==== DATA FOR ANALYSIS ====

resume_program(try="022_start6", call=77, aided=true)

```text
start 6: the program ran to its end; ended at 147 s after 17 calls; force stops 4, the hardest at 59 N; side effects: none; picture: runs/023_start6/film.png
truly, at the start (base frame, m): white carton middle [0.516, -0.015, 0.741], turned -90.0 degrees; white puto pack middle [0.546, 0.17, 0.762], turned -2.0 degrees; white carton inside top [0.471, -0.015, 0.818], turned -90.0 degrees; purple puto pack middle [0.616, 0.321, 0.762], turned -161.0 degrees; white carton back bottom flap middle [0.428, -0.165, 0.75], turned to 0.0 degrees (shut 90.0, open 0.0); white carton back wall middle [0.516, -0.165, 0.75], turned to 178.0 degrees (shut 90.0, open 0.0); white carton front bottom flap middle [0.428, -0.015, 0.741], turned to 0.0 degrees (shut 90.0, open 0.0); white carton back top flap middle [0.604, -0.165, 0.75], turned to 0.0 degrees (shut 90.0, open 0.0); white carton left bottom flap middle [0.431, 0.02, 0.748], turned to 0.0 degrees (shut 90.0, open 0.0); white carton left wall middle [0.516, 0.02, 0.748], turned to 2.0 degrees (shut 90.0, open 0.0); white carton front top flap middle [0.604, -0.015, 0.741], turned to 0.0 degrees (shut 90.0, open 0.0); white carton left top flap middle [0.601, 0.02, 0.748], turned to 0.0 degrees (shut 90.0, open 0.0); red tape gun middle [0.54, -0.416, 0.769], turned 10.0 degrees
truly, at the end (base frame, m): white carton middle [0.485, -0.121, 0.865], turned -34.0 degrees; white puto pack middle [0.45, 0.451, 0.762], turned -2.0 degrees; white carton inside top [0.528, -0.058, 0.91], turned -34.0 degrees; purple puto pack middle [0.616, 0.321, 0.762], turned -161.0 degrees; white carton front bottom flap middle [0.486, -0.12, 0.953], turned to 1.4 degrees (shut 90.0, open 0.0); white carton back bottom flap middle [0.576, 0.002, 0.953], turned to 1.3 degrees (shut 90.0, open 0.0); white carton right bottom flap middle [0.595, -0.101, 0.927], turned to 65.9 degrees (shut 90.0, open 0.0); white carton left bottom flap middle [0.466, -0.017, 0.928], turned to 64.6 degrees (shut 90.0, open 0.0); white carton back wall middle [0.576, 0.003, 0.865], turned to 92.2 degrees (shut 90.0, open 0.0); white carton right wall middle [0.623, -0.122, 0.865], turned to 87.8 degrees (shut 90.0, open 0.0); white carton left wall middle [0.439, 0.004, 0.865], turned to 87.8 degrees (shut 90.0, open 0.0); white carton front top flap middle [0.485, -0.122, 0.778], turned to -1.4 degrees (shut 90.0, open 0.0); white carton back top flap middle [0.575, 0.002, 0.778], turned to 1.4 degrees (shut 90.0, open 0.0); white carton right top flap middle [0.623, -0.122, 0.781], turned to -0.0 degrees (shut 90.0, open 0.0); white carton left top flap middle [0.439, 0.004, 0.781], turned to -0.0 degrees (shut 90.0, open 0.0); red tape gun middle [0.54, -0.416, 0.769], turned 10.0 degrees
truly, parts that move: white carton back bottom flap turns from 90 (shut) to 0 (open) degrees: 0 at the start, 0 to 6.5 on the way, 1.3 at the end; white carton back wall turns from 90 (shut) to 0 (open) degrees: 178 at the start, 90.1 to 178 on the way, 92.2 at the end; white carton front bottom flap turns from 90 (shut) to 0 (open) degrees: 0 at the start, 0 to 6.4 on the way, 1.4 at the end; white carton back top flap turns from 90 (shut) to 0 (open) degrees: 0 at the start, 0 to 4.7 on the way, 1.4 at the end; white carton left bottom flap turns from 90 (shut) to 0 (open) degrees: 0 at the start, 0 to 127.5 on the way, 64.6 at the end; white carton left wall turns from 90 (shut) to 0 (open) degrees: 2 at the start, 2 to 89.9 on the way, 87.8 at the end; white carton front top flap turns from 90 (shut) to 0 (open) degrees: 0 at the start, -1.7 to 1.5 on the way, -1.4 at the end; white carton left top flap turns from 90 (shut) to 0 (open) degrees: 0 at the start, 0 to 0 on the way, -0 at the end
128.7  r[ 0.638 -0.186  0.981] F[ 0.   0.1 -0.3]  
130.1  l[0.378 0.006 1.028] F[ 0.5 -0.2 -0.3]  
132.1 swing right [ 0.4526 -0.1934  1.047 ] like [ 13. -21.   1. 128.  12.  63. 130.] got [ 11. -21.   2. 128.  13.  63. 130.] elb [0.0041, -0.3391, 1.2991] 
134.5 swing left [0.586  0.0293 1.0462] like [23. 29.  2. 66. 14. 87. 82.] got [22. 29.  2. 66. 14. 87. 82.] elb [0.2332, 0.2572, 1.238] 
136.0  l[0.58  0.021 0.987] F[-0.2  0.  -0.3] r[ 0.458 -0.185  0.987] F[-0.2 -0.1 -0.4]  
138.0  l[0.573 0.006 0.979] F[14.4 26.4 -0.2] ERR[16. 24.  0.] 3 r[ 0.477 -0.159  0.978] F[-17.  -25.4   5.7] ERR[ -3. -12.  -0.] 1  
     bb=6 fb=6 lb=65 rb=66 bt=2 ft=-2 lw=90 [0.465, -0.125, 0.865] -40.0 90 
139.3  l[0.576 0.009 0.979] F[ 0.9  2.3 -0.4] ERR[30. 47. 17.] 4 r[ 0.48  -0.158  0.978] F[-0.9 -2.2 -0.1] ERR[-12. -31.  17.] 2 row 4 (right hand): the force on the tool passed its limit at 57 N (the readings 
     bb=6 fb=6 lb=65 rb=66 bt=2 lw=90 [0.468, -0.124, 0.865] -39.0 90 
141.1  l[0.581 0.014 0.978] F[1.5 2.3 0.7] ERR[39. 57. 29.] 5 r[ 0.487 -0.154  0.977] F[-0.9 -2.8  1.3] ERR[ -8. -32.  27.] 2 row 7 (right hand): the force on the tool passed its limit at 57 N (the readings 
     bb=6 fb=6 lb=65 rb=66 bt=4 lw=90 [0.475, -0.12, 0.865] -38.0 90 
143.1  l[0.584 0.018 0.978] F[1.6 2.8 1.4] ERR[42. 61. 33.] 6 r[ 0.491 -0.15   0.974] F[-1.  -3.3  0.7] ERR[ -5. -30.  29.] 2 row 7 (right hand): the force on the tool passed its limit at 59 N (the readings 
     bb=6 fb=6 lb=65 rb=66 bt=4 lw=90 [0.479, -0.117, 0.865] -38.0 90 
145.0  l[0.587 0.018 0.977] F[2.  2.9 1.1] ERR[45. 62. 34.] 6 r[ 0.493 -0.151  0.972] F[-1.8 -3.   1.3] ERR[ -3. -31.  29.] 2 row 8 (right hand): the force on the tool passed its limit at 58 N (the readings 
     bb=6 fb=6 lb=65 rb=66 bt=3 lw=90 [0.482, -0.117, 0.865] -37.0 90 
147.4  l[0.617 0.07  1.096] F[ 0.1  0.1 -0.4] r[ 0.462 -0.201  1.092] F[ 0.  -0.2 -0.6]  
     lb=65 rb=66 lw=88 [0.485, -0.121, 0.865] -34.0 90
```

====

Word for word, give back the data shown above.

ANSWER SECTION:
resume_program(try="022_start6", call=77, aided=true)

```text
start 6: the program ran to its end; ended at 147 s after 17 calls; force stops 4, the hardest at 59 N; side effects: none; picture: runs/023_start6/film.png
truly, at the start (base frame, m): white carton middle [0.516, -0.015, 0.741], turned -90.0 degrees; white puto pack middle [0.546, 0.17, 0.762], turned -2.0 degrees; white carton inside top [0.471, -0.015, 0.818], turned -90.0 degrees; purple puto pack middle [0.616, 0.321, 0.762], turned -161.0 degrees; white carton back bottom flap middle [0.428, -0.165, 0.75], turned to 0.0 degrees (shut 90.0, open 0.0); white carton back wall middle [0.516, -0.165, 0.75], turned to 178.0 degrees (shut 90.0, open 0.0); white carton front bottom flap middle [0.428, -0.015, 0.741], turned to 0.0 degrees (shut 90.0, open 0.0); white carton back top flap middle [0.604, -0.165, 0.75], turned to 0.0 degrees (shut 90.0, open 0.0); white carton left bottom flap middle [0.431, 0.02, 0.748], turned to 0.0 degrees (shut 90.0, open 0.0); white carton left wall middle [0.516, 0.02, 0.748], turned to 2.0 degrees (shut 90.0, open 0.0); white carton front top flap middle [0.604, -0.015, 0.741], turned to 0.0 degrees (shut 90.0, open 0.0); white carton left top flap middle [0.601, 0.02, 0.748], turned to 0.0 degrees (shut 90.0, open 0.0); red tape gun middle [0.54, -0.416, 0.769], turned 10.0 degrees
truly, at the end (base frame, m): white carton middle [0.485, -0.121, 0.865], turned -34.0 degrees; white puto pack middle [0.45, 0.451, 0.762], turned -2.0 degrees; white carton inside top [0.528, -0.058, 0.91], turned -34.0 degrees; purple puto pack middle [0.616, 0.321, 0.762], turned -161.0 degrees; white carton front bottom flap middle [0.486, -0.12, 0.953], turned to 1.4 degrees (shut 90.0, open 0.0); white carton back bottom flap middle [0.576, 0.002, 0.953], turned to 1.3 degrees (shut 90.0, open 0.0); white carton right bottom flap middle [0.595, -0.101, 0.927], turned to 65.9 degrees (shut 90.0, open 0.0); white carton left bottom flap middle [0.466, -0.017, 0.928], turned to 64.6 degrees (shut 90.0, open 0.0); white carton back wall middle [0.576, 0.003, 0.865], turned to 92.2 degrees (shut 90.0, open 0.0); white carton right wall middle [0.623, -0.122, 0.865], turned to 87.8 degrees (shut 90.0, open 0.0); white carton left wall middle [0.439, 0.004, 0.865], turned to 87.8 degrees (shut 90.0, open 0.0); white carton front top flap middle [0.485, -0.122, 0.778], turned to -1.4 degrees (shut 90.0, open 0.0); white carton back top flap middle [0.575, 0.002, 0.778], turned to 1.4 degrees (shut 90.0, open 0.0); white carton right top flap middle [0.623, -0.122, 0.781], turned to -0.0 degrees (shut 90.0, open 0.0); white carton left top flap middle [0.439, 0.004, 0.781], turned to -0.0 degrees (shut 90.0, open 0.0); red tape gun middle [0.54, -0.416, 0.769], turned 10.0 degrees
truly, parts that move: white carton back bottom flap turns from 90 (shut) to 0 (open) degrees: 0 at the start, 0 to 6.5 on the way, 1.3 at the end; white carton back wall turns from 90 (shut) to 0 (open) degrees: 178 at the start, 90.1 to 178 on the way, 92.2 at the end; white carton front bottom flap turns from 90 (shut) to 0 (open) degrees: 0 at the start, 0 to 6.4 on the way, 1.4 at the end; white carton back top flap turns from 90 (shut) to 0 (open) degrees: 0 at the start, 0 to 4.7 on the way, 1.4 at the end; white carton left bottom flap turns from 90 (shut) to 0 (open) degrees: 0 at the start, 0 to 127.5 on the way, 64.6 at the end; white carton left wall turns from 90 (shut) to 0 (open) degrees: 2 at the start, 2 to 89.9 on the way, 87.8 at the end; white carton front top flap turns from 90 (shut) to 0 (open) degrees: 0 at the start, -1.7 to 1.5 on the way, -1.4 at the end; white carton left top flap turns from 90 (shut) to 0 (open) degrees: 0 at the start, 0 to 0 on the way, -0 at the end
128.7  r[ 0.638 -0.186  0.981] F[ 0.   0.1 -0.3]  
130.1  l[0.378 0.006 1.028] F[ 0.5 -0.2 -0.3]  
132.1 swing right [ 0.4526 -0.1934  1.047 ] like [ 13. -21.   1. 128.  12.  63. 130.] got [ 11. -21.   2. 128.  13.  63. 130.] elb [0.0041, -0.3391, 1.2991] 
134.5 swing left [0.586  0.0293 1.0462] like [23. 29.  2. 66. 14. 87. 82.] got [22. 29.  2. 66. 14. 87. 82.] elb [0.2332, 0.2572, 1.238] 
136.0  l[0.58  0.021 0.987] F[-0.2  0.  -0.3] r[ 0.458 -0.185  0.987] F[-0.2 -0.1 -0.4]  
138.0  l[0.573 0.006 0.979] F[14.4 26.4 -0.2] ERR[16. 24.  0.] 3 r[ 0.477 -0.159  0.978] F[-17.  -25.4   5.7] ERR[ -3. -12.  -0.] 1  
     bb=6 fb=6 lb=65 rb=66 bt=2 ft=-2 lw=90 [0.465, -0.125, 0.865] -40.0 90 
139.3  l[0.576 0.009 0.979] F[ 0.9  2.3 -0.4] ERR[30. 47. 17.] 4 r[ 0.48  -0.158  0.978] F[-0.9 -2.2 -0.1] ERR[-12. -31.  17.] 2 row 4 (right hand): the force on the tool passed its limit at 57 N (the readings 
     bb=6 fb=6 lb=65 rb=66 bt=2 lw=90 [0.468, -0.124, 0.865] -39.0 90 
141.1  l[0.581 0.014 0.978] F[1.5 2.3 0.7] ERR[39. 57. 29.] 5 r[ 0.487 -0.154  0.977] F[-0.9 -2.8  1.3] ERR[ -8. -32.  27.] 2 row 7 (right hand): the force on the tool passed its limit at 57 N (the readings 
     bb=6 fb=6 lb=65 rb=66 bt=4 lw=90 [0.475, -0.12, 0.865] -38.0 90 
143.1  l[0.584 0.018 0.978] F[1.6 2.8 1.4] ERR[42. 61. 33.] 6 r[ 0.491 -0.15   0.974] F[-1.  -3.3  0.7] ERR[ -5. -30.  29.] 2 row 7 (right hand): the force on the tool passed its limit at 59 N (the readings 
     bb=6 fb=6 lb=65 rb=66 bt=4 lw=90 [0.479, -0.117, 0.865] -38.0 90 
145.0  l[0.587 0.018 0.977] F[2.  2.9 1.1] ERR[45. 62. 34.] 6 r[ 0.493 -0.151  0.972] F[-1.8 -3.   1.3] ERR[ -3. -31.  29.] 2 row 8 (right hand): the force on the tool passed its limit at 58 N (the readings 
     bb=6 fb=6 lb=65 rb=66 bt=3 lw=90 [0.482, -0.117, 0.865] -37.0 90 
147.4  l[0.617 0.07  1.096] F[ 0.1  0.1 -0.4] r[ 0.462 -0.201  1.092] F[ 0.  -0.2 -0.6]  
     lb=65 rb=66 lw=88 [0.485, -0.121, 0.865] -34.0 90
```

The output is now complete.